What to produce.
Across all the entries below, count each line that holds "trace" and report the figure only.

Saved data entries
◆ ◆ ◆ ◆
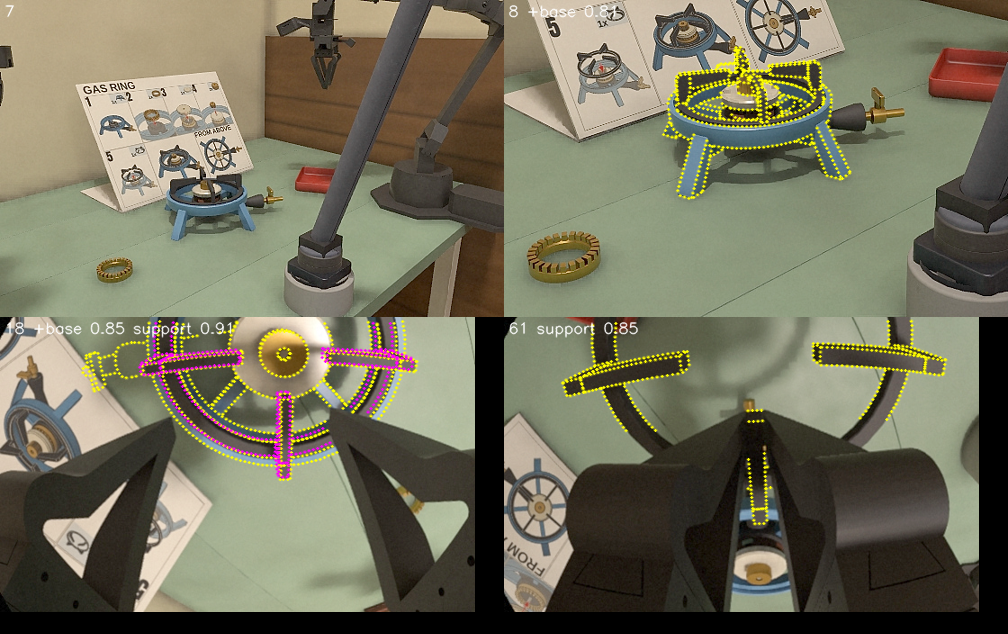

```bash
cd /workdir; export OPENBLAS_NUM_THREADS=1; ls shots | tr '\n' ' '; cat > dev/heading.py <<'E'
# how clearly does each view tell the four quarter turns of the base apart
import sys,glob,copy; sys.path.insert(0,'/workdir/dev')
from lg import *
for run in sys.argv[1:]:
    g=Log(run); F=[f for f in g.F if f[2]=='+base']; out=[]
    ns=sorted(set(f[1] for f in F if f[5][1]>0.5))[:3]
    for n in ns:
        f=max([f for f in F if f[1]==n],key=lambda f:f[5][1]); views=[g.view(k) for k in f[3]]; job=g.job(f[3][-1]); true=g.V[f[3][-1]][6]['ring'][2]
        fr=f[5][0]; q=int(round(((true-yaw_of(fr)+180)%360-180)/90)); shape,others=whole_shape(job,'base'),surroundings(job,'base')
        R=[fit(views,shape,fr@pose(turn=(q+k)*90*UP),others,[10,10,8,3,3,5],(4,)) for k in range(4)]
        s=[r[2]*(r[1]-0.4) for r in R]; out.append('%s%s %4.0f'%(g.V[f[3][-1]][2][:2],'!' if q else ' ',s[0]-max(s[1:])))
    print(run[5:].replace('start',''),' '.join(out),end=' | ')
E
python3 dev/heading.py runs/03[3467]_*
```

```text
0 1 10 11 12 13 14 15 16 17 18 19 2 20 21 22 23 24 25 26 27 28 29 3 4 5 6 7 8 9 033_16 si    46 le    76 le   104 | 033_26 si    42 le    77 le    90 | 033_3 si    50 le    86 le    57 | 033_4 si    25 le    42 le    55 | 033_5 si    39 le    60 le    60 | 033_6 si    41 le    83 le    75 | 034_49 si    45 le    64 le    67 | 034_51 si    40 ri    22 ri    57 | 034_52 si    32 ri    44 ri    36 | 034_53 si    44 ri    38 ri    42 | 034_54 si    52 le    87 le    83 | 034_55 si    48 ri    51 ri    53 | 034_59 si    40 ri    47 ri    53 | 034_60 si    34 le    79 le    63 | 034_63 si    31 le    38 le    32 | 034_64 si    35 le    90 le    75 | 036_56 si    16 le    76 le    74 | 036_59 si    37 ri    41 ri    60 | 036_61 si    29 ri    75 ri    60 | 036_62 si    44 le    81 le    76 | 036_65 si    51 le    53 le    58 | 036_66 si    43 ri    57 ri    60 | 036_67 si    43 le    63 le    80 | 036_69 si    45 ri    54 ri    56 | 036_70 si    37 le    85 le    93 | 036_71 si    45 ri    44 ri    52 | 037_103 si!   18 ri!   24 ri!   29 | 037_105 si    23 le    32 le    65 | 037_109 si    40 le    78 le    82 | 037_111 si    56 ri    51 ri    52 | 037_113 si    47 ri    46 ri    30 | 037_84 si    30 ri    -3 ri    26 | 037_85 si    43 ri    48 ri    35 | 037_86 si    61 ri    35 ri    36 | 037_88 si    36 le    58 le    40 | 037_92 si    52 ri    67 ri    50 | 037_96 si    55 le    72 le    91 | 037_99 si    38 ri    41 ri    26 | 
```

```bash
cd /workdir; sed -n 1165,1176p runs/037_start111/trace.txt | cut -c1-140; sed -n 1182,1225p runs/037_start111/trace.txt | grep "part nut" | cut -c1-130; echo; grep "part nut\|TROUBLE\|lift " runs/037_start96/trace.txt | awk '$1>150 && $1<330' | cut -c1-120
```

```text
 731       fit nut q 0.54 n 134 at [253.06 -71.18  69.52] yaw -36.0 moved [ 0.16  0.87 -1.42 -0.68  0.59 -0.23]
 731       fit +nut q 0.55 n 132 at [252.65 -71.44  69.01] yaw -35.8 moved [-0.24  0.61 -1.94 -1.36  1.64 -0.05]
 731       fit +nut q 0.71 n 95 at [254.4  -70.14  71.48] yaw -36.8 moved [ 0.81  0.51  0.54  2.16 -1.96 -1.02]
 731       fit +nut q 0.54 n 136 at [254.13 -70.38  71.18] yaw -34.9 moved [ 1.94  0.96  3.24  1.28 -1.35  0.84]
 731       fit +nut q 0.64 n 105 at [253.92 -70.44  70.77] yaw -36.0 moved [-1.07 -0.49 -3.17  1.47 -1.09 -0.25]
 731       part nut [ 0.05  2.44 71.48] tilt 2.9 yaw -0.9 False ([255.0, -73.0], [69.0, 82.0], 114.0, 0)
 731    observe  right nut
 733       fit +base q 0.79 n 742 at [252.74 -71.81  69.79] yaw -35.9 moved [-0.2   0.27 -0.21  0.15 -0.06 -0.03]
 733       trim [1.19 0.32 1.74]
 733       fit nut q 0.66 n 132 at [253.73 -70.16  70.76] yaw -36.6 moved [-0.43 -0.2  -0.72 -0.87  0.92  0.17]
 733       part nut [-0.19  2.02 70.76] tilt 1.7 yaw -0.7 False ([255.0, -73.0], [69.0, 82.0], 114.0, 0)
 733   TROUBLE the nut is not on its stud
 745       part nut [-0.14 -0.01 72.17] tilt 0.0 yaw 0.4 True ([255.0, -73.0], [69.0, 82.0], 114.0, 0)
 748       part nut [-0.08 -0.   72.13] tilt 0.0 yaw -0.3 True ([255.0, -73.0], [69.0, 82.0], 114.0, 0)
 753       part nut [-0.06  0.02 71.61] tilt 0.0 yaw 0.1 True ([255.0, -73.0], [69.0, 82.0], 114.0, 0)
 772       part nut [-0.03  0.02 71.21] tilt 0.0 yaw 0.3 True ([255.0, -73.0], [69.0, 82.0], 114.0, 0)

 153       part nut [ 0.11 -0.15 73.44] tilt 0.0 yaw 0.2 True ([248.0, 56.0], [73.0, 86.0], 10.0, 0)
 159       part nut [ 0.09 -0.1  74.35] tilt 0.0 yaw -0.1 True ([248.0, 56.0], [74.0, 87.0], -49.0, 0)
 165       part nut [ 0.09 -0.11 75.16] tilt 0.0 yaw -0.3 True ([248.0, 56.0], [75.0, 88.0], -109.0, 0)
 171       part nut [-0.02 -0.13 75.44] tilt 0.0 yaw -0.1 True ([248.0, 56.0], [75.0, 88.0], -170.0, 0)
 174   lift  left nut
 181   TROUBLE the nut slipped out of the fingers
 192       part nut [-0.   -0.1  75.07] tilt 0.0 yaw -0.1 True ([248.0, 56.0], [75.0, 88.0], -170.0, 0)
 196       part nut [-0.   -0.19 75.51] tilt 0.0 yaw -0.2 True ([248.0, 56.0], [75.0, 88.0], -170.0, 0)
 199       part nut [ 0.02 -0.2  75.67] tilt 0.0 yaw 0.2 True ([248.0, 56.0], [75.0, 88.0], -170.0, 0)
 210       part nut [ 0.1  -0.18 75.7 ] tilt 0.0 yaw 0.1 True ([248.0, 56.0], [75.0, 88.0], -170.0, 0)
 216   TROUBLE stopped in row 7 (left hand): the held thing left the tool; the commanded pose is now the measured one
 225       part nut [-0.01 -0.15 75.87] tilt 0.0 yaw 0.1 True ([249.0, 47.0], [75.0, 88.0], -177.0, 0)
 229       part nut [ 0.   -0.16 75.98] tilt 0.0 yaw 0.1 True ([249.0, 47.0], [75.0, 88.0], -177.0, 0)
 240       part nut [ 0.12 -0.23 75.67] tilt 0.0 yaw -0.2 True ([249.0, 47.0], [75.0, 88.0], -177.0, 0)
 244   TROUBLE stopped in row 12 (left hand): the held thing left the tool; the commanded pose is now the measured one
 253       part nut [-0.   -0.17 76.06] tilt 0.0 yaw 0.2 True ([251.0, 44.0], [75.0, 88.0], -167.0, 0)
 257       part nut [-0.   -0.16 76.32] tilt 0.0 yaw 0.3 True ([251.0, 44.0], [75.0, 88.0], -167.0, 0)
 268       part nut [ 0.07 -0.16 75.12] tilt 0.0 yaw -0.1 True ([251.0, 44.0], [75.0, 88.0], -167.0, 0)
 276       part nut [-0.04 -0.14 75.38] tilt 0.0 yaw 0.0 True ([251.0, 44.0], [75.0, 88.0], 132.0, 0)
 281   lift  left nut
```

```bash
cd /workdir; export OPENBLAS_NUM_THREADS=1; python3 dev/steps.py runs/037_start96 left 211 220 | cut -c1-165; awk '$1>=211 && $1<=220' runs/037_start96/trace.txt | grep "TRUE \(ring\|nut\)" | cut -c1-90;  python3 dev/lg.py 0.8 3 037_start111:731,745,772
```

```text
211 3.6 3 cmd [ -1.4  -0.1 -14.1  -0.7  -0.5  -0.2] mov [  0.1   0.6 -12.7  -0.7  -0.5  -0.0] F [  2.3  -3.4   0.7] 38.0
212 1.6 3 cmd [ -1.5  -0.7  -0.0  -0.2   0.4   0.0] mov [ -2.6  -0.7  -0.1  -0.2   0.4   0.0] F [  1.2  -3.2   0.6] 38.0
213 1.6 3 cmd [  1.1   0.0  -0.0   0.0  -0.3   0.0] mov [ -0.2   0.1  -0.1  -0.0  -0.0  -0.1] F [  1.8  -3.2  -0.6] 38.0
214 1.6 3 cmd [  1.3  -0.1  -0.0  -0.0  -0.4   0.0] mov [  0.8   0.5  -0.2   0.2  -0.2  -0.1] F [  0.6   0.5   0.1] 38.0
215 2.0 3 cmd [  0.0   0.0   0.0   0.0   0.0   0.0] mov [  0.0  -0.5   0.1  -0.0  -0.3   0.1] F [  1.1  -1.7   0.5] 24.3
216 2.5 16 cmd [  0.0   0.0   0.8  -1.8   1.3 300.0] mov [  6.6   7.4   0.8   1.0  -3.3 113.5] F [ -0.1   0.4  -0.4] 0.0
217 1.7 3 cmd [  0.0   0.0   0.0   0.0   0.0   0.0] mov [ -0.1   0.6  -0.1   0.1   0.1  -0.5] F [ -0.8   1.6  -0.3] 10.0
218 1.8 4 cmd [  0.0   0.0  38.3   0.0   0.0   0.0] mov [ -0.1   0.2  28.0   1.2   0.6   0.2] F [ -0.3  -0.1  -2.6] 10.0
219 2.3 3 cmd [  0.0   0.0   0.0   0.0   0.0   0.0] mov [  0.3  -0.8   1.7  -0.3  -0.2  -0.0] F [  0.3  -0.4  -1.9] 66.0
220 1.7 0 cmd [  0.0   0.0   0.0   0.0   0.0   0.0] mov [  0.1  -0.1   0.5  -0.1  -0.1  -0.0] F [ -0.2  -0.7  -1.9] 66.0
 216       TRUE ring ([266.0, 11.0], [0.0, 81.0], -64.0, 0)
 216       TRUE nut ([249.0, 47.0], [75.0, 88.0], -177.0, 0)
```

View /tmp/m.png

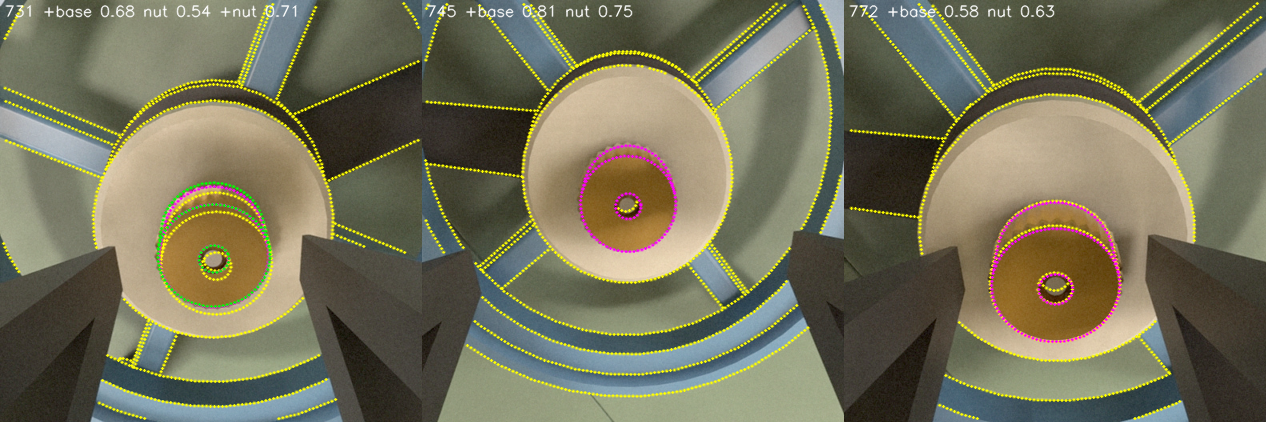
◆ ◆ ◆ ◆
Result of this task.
2